Abstract :
[en] Zebrafish (Danio rerio) are increasingly used for physiological, genetic and developmental studies. Understanding the consequences of altered gravity on bone development and on general physiology in an entire organism remains to date incomplete. We used altered drug treatment and gravity experiments to evaluate their effects specifically on bone formation and more generally on whole genome gene expression. We started treatments at 5 days post-fertilization (dpf) and analyze early modifications in gene expression after 1 day using microarrays and the consequences on bone formation after 5 days using specific staining. We performed chemical treatments (Parathyroid Hormone, Vitamin D3), exposure to three different microgravity simulation devices (Clinostat, Random Positioning Machine and Rotating Wall Vessel) and finally exposure to hypergravity and "relative microgravity" in the Large Diameter Centrifuge.
By combining morphometric tools with an objective scoring system for the state of development for each element in the head skeleton, and specific gene expression analysis, we confirmed and characterized in detail the decrease or increase of bone formation caused by a 5 day treatment (from 5dpf to 10dpf) with, respectively parathyroid hormone (PTH) or vitamin D3 (VitD3). Microarray transcriptome analysis after 24 hours treatment reveals a general effect on physiology upon VitD3 treatment, while PTH causes more specifically developmental effects.
The microgravity simulators used were the 2D clinostat, random positioning machine and rotating wall vessel. Only clinorotation caused a significant decrease of bone formation when applied between 5 to 10dpf. This effect was not due to stress, as assessed by measuring cortisol levels in treated larvae. The two other devices caused no effect, or a slight acceleration of ossification. Gene expression results after one day in simulated microgravity indicate that musculo-skeletal, cardiavascular, and nuclear receptor systems are affected, however often in opposite directions in clinorotation compared to the two other devices. Based on the effects on bone formation and on the biological functions found to be affected, we conclude that clinorotation is the most appropriate method to simulate microgravity on ground when using free-swimming organisms such as zebrafish larvae.

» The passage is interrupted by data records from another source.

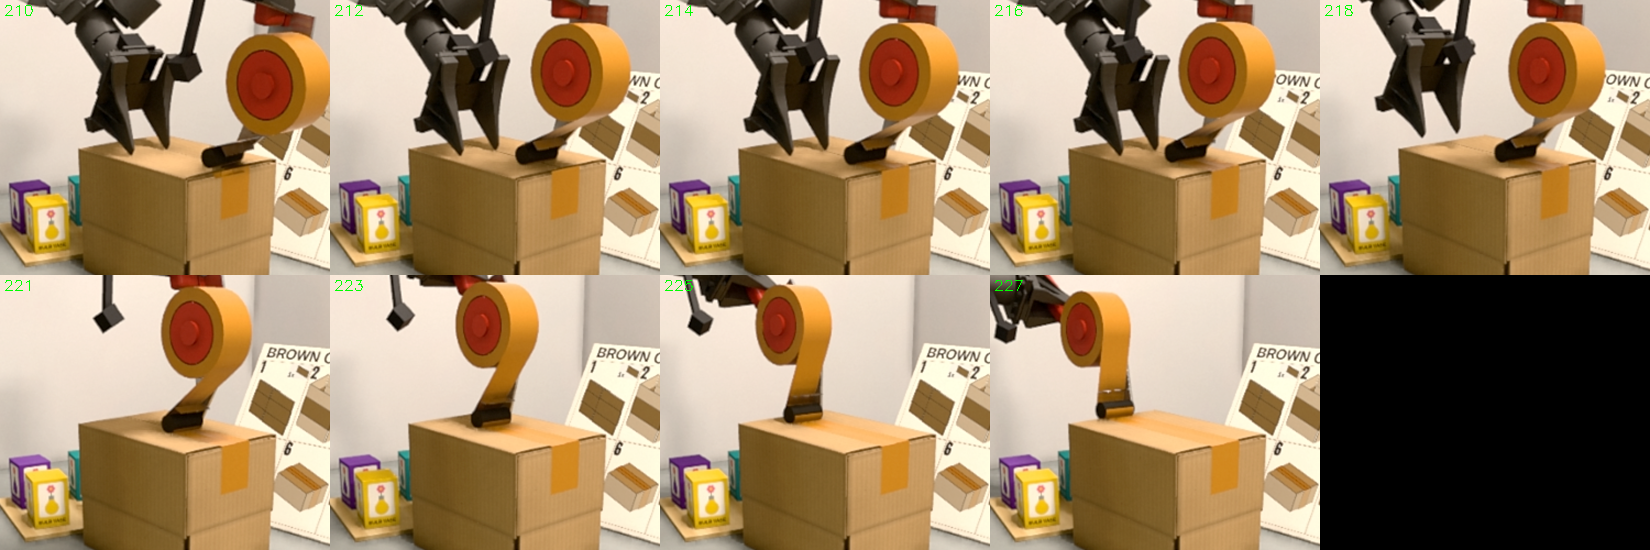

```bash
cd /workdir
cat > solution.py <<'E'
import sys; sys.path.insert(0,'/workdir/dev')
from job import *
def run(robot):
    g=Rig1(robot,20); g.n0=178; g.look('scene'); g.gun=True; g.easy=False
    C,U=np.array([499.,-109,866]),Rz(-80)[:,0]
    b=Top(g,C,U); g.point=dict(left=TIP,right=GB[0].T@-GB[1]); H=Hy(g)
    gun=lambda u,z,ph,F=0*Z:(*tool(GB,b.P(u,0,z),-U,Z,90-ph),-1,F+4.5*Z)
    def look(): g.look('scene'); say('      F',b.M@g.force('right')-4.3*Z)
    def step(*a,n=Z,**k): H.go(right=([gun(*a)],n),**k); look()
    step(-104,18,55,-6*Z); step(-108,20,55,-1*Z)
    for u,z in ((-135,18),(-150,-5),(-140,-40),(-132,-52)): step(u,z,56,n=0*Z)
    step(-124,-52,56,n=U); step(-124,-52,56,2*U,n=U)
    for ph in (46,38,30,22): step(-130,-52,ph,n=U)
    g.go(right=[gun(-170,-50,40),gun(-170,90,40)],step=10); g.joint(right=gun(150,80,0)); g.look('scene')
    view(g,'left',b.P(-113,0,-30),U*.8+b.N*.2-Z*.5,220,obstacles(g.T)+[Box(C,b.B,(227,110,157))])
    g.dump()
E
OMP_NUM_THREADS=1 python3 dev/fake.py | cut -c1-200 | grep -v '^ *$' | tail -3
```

Hypergravity (3g from 5dpf to 9 dpf) exposure results in a significantly larger head and a significant increase in bone formation for a subset of the cranial bones. Gene expression analysis after 24hrs at 3g revealed differential expression of genes involved in the development and function of the skeletal, muscular, nervous, endocrine and cardiovascular systems. Finally, we propose a novel type of experimental approach, the "Reduced Gravity Paradigm", by keeping the developing larvae at 3g hypergravity for the first 5 days before returning them to 1g for one additional day. 5 days exposure to 3g during these early stages also caused increased bone formation, while gene expression analysis revealed a central network of regulatory genes (hes5, sox10, lgals3bp, egr1, edn1, fos, fosb, klf2, gadd45ba and socs3a) whose expression was consistently affected by the transition from hyper- to normal gravity.